Tidak mengherankan di negara-negara Timur Tengah kelompok khilafiyah ini makin tidak laku. Sebab tidak ada samakali jaminan Khilafah Islamiyah akan menyatukan umat Islam, apalagi untuk cita-cita toleransi, saling mengharagi perbedaan pendapat dan keyakinan. Akan tetapi justru sebaliknya.
Terlepas dari kontroversi intervensi negara amanapun, Mesir telah merubah diri dari kediktatoran Husni Mubarok.

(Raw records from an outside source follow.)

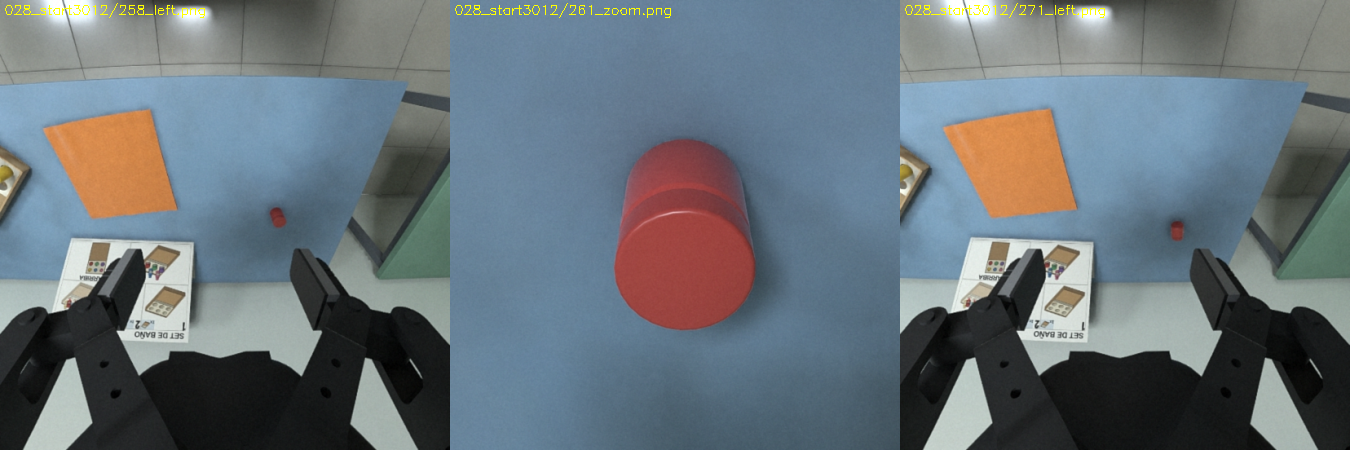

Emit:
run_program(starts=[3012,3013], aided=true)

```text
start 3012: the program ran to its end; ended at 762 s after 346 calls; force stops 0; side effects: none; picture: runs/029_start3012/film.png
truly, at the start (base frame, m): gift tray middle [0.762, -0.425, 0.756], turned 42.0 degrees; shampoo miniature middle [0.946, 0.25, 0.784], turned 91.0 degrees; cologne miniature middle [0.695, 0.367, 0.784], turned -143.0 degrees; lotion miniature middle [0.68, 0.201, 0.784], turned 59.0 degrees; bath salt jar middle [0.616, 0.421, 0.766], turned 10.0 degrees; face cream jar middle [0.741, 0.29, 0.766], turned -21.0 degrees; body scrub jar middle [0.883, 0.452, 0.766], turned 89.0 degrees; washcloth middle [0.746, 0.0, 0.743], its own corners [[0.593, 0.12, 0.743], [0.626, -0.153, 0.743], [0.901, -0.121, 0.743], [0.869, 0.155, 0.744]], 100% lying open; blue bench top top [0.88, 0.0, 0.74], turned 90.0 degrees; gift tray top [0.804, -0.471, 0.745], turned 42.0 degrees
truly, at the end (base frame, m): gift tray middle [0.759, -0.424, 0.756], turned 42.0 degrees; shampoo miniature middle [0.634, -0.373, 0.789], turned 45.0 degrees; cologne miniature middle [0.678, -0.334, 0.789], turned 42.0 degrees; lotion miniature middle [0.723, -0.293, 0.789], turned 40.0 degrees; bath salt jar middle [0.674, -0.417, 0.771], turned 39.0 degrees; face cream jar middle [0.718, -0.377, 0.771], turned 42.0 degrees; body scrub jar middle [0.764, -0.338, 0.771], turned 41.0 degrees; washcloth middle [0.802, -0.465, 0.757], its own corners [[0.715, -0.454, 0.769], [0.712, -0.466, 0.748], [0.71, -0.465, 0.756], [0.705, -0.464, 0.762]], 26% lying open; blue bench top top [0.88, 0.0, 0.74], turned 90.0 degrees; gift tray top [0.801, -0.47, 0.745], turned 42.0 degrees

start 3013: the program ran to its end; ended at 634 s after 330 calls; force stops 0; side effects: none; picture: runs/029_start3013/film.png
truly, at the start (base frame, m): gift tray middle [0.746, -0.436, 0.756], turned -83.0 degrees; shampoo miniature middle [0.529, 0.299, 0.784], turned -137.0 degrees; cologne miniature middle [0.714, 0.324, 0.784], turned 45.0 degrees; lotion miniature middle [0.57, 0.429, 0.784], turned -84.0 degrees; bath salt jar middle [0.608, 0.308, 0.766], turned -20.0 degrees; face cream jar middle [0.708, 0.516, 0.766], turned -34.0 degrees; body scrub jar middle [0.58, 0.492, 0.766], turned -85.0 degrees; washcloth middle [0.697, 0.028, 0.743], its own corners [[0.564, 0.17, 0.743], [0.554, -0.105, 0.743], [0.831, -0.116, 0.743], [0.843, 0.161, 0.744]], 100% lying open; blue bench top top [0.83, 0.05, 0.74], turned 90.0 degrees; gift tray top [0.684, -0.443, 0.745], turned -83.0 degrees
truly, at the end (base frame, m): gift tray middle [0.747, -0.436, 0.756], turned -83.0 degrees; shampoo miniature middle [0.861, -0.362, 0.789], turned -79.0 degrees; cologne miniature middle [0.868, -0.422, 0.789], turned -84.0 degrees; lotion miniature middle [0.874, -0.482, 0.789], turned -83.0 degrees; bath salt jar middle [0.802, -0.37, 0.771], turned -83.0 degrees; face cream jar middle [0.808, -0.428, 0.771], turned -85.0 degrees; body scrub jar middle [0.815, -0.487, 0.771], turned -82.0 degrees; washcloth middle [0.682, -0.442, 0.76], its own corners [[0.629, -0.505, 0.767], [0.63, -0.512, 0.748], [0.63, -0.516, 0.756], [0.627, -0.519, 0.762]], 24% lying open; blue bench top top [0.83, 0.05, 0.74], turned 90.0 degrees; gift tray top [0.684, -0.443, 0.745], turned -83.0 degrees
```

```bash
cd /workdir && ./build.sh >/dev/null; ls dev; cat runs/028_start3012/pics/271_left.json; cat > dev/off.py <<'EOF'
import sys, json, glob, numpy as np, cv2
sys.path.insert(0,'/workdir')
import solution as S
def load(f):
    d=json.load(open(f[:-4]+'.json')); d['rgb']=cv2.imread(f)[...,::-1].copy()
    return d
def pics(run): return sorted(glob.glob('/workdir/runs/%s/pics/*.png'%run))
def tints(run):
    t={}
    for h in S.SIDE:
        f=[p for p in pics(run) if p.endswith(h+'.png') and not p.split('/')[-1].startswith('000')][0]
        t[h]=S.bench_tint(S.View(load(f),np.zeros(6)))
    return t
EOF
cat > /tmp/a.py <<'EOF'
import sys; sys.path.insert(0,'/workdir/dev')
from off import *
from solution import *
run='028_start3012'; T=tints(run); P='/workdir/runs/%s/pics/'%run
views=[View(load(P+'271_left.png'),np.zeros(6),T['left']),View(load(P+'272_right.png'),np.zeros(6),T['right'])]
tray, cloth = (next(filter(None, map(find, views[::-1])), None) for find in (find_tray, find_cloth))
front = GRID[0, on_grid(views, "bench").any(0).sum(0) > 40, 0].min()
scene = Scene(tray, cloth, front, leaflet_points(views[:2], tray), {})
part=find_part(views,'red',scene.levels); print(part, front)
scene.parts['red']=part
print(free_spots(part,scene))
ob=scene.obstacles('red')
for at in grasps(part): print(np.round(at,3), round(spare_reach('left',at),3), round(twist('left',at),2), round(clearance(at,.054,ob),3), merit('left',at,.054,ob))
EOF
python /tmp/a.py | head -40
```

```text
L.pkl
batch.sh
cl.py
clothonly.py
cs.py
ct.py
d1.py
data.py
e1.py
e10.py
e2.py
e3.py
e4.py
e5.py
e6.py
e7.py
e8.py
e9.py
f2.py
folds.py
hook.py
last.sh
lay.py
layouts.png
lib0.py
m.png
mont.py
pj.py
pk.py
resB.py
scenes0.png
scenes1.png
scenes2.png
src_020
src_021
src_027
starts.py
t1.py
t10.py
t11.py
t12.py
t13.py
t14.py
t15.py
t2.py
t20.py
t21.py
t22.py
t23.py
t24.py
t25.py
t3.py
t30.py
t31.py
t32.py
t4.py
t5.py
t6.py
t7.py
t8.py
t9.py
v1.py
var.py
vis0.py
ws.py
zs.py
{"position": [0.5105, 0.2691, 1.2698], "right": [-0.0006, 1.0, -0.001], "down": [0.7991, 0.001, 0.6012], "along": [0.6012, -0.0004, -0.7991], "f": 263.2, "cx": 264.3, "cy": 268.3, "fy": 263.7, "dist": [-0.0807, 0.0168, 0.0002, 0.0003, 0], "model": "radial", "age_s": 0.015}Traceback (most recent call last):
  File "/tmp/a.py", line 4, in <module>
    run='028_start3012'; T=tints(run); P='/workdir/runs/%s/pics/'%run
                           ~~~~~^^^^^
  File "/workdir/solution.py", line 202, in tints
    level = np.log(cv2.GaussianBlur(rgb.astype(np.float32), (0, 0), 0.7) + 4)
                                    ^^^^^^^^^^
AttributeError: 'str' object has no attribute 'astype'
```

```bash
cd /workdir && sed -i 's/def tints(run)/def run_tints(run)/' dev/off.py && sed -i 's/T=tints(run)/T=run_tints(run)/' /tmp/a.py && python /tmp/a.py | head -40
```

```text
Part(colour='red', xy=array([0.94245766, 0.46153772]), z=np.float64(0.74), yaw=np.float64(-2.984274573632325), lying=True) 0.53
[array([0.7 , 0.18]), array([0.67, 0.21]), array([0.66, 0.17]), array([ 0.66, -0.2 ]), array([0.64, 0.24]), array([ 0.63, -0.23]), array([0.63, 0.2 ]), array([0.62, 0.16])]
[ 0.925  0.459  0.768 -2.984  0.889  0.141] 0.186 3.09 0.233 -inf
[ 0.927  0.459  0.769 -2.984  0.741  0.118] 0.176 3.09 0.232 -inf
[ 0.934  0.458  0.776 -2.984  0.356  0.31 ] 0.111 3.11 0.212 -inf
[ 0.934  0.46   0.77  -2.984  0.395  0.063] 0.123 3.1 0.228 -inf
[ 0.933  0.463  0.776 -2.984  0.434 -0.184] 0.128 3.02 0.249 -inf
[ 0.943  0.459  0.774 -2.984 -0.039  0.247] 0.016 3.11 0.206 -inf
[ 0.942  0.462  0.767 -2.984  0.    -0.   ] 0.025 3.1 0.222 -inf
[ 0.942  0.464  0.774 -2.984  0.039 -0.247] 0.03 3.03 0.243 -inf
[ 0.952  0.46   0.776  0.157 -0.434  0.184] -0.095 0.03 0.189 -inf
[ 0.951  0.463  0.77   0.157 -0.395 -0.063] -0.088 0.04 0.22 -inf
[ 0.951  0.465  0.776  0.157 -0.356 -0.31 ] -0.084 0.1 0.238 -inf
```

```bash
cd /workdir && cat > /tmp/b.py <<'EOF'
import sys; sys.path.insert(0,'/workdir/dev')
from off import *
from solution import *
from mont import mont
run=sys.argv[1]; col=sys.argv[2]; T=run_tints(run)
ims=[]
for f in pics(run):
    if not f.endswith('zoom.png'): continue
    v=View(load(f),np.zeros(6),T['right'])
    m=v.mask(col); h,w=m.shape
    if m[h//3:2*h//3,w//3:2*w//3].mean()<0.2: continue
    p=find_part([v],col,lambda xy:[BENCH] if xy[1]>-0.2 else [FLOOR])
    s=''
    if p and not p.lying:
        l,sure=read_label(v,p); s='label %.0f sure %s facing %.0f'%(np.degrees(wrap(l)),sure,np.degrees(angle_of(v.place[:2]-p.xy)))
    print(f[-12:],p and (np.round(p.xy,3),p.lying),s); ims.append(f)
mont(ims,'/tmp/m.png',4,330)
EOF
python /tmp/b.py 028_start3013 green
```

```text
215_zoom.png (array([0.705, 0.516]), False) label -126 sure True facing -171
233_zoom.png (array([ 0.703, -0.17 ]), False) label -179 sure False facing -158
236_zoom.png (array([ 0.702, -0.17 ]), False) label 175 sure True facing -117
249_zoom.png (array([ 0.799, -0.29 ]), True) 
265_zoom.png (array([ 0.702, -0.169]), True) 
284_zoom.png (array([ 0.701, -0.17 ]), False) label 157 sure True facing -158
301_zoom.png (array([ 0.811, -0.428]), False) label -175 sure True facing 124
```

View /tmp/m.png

Negara-negara Arabian lain juga enggan menerapkan konsepsi khilafah yang lebih mempunyai potensi memecah belah. Lantas mengapa malah nyasar ke Indonesia?
Menghidupkan Kultur Islam Indonesia
Tema ini diangkat dalam PKD XIX PMII UMM: “Reaktualisasi Organisasi Berbasis Ideologi”. Jika dalam MAPABA kita membedah Islam Ahlussunnah waljamaah dalam kerangka Manhaj al Fikr (metodologi berfikir), maka dalam PKD kita mengupasnya sebagai Manhaj al harakah (metodologi gerakan). Bagaimana pola gerak Ahlussunnah walajamaah ini dalam praksiologi organisasi?
Banyak sahabat. Kultur dan berbagai tardisi yang terbangun di tengah-tengah sosial kemasyarakatan kita telah menciptakan harmonika hidup yang damai. Ada pertemuan-pertemuan bercanda dalam kegaiatan tahlilan rutin, diba’iyah pada saat maulid, peringatan berbagai hari besar agama, ziarah kubur atau ziarah wali sembilan, dan lain sebagainya. Sebagian besar tradisi yang menguatkan psikologi sosial masyarakat kita dari pengaruh modernitas tersebut adalah bid’ah hasanah. Tidak ada hukum dalam sumber Islam manapun yang mengharamkan dzikir dan mengingat nabi dan tokoh panutannya.
Pada aspek intelektual, kajian keislaman sudah selayaknya kita beri ruang untuk para mahasiswa yang berminat pada kajian keagamaan. Banyak sekali para mubtadiien (mahasiswa) kampus UMM yang kering dan membutuhkan mata air yang menyegarkan spiritualitas mereka. Sanggupkah PMII UMM juga menyediakan ruang pengajian mahasiswa rutin dalam program kerjanya?
Kenyataannya sampai sekarang kita masih jauh dari harapan sahabat. Atau jangan-jangan spiritualitas internal kita juga tidak kalah gersang dibanding mereka yang haus belajar agama dan mendapatkan tempatnya di kelompok Islam Trans-nasional? Apakah ini juga effect dari bekunya Rayon PAI di PMII komisariat UMM, dan mungkin sebentar lagi Psikologi?
Semoga pembacaan sederhana dan parsial ini memberi ruang kesadaran kita untuk melangkah secara sadar proses kaderisasi, memilih startegi yang tepat, istiqomah dan pada akhirnya membuka ruang penyegaran di tubuh PMII UMM ke depan. Amin.
[1] lihat beritanya di youtube: http://www.youtube.com/watch?v=-7qZMtY3XV0&feature=related
[2] Dalam Islam, sikap berlebihan dalam hal apapun tidak diperbolehkan, termnasuk dalam ibadah dan beragma (ghulluwe). Sebagaimana yang dikatakan ibnu faris rahimahullah didalam kitabnya “Mu’jam maqayis Lughah” berlebih-lebihan didalam agama dilakukan dengan praktek melakukan sesuatu yang melampaui batas dengan kekerasan dan kekakuan, sebagaimana disebutkan oleh Al Jauhari rahimahullah di dalam kitabnya “Ash Shihah” demikian juga disebutkan oleh Ibnu Mandur rahimahullah dalam kitabnya “Lisanul Arab” dan juga Azzubaidi rahimahullah dalam kitabnya ”Taajul ‘Arus”.
[3] Untuk mendapatkan kajian ini dalam bentuk ceramah dari Sheikh Nurudin al-Marbu al-Banjari, Kalimantan, dapat diakses di Youtube http://www.youtube.com/watch?v=ft_lPw-gRXg&noredirect=1
[4] Al-Imam Abu Al-Fath Muhammad bin Abd al-Karim Al-Syahrastani (t.th.), Al-Milal Wa Al-Nihal, j.1, (Beirut: Dar Al-Kutub Al-Ilmiyyah), hal.13.